Obfuscation (Advice)

Needless complexity in the arrangement of tokens in a line of executable script.

There are competitions on the Internet to write the most egregious and highly functional code fragment in the fewest lines of code. This is particularly easy to do in C language. Certain operators lend themselves to the construction of extremely terse code, which, although functionally very clever, is also very hard to understand when diagnosing faults or carrying out maintenance.

This entry is not to recommend against the use of such operators, but to urge a word of caution on the basis that modern language parsing and execution engines may be smart enough to highly optimize the code, making any performance gains negligible anyway.

These days, it is quite difficult to yield any noticeable performance gains by epitomizing the code at the source level with compiled systems. There may still be some gains to be won with interpreted code. A badly designed algorithm may continue to perform badly in an interpreter where there is a possibility it might get corrected in an optimizing compiler.

The operators to be particularly cautious about are the assignment operators and the prefix/postfix operators. The ternary conditional operator is also hard to read in source and may offer little advantage over an if(...) ... else construct. These are equivalent but intent is much more obvious with the if(...) ... else form:

   // Conditional ternary operator

   myResult = (mySwitch) ? "TRUE VALUE" : "FALSE VALUE" ;

   // Conditional block

   if(mySwitch)

   {

      myResult = "TRUE VALUE";

   }

   else

   {

      myResult = "FALSE VALUE";

   }

Where this causes particular problems is in the maintenance phase where you might perhaps be adding another line of code. In cutting and pasting an existing line, it can be easy to overlook an operator and accidentally increment something twice or assign a value inadvertently.
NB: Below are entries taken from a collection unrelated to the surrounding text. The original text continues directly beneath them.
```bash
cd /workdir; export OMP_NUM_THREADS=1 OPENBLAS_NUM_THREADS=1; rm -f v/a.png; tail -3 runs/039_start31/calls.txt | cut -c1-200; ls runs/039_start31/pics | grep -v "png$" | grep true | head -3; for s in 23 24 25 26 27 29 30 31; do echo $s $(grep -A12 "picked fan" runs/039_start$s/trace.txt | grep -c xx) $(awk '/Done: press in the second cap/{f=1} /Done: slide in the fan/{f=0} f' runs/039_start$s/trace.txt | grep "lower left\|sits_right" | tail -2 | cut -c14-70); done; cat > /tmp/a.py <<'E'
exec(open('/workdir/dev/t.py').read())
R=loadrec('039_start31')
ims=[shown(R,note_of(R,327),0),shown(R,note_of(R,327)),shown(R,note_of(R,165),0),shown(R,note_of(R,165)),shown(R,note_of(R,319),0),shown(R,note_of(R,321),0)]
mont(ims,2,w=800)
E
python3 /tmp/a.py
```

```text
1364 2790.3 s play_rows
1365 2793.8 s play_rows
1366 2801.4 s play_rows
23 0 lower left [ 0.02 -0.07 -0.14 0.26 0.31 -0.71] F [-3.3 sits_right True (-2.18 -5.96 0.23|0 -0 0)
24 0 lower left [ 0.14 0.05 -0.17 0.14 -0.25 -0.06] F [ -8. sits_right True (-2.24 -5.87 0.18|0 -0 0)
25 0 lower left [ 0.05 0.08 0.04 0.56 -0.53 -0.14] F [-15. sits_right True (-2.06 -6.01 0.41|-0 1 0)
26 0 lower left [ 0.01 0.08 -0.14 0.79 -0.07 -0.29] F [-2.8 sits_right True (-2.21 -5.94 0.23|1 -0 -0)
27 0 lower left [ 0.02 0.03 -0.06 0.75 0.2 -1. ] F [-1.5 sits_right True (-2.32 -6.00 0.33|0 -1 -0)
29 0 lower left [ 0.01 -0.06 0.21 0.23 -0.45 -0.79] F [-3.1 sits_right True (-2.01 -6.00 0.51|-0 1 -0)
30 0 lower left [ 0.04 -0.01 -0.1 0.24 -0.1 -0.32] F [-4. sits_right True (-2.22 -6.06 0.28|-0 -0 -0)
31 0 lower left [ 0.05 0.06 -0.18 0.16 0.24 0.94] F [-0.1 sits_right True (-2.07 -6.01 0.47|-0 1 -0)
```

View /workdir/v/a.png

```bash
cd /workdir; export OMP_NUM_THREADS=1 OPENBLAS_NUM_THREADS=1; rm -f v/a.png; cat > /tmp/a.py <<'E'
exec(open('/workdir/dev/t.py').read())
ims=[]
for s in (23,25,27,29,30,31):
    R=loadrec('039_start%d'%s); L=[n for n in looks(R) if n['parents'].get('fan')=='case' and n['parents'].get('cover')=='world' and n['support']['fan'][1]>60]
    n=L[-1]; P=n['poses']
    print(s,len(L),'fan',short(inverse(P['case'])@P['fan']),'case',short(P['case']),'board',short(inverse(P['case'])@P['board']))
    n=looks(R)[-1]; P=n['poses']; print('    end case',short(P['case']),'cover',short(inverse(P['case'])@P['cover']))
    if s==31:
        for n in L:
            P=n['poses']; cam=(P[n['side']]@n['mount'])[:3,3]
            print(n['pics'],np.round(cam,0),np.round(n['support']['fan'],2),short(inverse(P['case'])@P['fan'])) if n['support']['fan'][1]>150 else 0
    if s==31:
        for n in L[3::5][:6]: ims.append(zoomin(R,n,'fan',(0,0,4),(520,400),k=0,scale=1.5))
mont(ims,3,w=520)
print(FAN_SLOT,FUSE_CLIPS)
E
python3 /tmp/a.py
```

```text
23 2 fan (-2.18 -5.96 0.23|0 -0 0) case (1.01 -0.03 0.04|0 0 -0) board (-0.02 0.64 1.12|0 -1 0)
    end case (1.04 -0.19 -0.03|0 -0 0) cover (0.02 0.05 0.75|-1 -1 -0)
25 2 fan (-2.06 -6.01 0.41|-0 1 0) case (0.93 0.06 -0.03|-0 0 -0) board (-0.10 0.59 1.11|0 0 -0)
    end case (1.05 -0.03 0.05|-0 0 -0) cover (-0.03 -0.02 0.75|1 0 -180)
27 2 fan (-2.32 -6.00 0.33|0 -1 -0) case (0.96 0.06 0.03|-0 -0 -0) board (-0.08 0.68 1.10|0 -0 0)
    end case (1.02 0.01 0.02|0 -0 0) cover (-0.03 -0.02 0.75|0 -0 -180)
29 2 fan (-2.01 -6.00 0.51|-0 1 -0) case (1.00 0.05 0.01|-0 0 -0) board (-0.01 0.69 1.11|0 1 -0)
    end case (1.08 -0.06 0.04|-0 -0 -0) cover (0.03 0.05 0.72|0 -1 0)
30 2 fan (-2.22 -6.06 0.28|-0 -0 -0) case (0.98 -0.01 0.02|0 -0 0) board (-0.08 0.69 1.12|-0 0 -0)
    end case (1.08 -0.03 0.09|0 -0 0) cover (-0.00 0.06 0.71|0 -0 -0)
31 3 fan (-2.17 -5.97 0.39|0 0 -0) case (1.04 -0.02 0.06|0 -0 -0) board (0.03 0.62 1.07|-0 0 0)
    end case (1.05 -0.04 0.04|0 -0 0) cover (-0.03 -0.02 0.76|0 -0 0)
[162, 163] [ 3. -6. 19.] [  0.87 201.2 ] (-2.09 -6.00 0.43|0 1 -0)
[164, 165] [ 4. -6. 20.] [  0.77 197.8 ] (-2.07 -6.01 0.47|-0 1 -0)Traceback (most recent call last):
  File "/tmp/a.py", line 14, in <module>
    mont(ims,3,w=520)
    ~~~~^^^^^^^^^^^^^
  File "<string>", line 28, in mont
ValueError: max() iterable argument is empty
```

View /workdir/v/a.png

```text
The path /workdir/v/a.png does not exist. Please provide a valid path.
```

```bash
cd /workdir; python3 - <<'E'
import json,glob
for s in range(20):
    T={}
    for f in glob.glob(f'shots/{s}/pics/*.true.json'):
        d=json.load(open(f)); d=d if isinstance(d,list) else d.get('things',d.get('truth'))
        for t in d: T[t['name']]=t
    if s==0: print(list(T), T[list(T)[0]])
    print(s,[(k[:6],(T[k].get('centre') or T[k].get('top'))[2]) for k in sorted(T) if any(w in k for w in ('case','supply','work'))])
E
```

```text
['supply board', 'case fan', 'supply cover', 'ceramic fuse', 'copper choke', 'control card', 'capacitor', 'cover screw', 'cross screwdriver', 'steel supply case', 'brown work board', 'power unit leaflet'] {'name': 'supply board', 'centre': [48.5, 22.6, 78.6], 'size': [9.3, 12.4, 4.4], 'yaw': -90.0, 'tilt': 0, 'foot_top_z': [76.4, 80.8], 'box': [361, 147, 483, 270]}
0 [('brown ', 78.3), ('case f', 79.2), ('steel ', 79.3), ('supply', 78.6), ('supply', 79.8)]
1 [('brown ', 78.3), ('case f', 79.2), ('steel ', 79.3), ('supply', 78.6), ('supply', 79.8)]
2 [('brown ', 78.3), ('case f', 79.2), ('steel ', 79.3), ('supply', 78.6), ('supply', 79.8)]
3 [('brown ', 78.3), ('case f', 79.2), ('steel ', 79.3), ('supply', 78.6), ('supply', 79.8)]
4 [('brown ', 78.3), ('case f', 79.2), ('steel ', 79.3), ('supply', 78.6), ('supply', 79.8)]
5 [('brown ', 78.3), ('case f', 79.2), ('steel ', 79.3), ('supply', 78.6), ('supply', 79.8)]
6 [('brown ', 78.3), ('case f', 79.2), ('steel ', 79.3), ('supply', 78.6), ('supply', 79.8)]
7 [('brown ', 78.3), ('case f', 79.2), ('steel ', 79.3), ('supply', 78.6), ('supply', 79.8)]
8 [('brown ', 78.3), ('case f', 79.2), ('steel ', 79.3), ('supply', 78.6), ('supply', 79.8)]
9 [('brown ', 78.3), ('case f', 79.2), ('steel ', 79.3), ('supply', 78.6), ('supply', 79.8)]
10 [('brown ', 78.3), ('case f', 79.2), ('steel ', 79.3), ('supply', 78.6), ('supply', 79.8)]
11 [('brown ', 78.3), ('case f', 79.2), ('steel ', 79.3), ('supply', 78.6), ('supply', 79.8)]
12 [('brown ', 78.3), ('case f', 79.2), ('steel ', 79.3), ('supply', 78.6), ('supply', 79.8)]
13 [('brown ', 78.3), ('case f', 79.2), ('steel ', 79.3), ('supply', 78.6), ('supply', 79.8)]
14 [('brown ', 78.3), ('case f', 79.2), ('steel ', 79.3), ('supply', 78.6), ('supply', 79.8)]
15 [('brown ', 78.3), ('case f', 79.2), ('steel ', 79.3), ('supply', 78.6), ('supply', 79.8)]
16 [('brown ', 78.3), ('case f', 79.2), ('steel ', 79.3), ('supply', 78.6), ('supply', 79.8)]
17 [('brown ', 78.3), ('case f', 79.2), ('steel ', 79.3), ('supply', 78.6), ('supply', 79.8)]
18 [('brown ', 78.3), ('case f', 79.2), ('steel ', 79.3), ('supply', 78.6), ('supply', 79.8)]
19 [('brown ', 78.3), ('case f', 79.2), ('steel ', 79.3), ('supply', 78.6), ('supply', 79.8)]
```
Special care is necessary with iterators and conditional execution blocks. A particularly nasty habit is to have a condition that when true, executes one statement. This is frequently written into the source text without any enclosing braces. Those braces are important because they group the block of code into a single syntactical unit. When you later try to unpick someone else's script, the indentation may fool you into seeing several lines that appear to be conditionally executed when in fact only one is. The same applies to iterators as well. It is highly recommended that you put in the braces where they are required for multiple line conditional code and iterator blocks even when there is only one line of code being executed. This safeguards against errors when more lines are added to the conditional or iterated code block later on.

This is not recommended practice:

   if(aCondition)

   someCode;

   while(aCondition)

   someCode;

   for( ... )

   someCode;

This is slightly better but requires more effort when adding lines to the code block:

   if(aCondition) someCode;

   while(aCondition) someCode;

   for( ... ) someCode;

This is less dangerous than having no braces but makes the line long and twice as hard to scan visually:

   if(Condition) { someCode }

This is fashionable, but the braces are hard to balance visually:

   if(aCondition) {

   someCode

   }

This is good because it thinks ahead to the possibility of maintenance and tends towards fewer editing errors:

   if(aCondition)

   {

   someCode

   }

   while(aCondition)

   {

   someCode

   }

   for( ... )

   {

someCode

}

If there is any downside to this it is that every balanced pair of braces will create a new execution context. This may slow performance, but on the other hand it can allow locally scoped variables to be created and destroyed at a level that is more granular than a function body.

There is also scope for a religious debate on indentation. Three space characters works great (for me). I don't like tabs because if you move the source code to another editor, the indentation can go awry. Space characters for indentation ensure that the source code looks the same in any monospaced editing window and probably looks OK in a word processor too.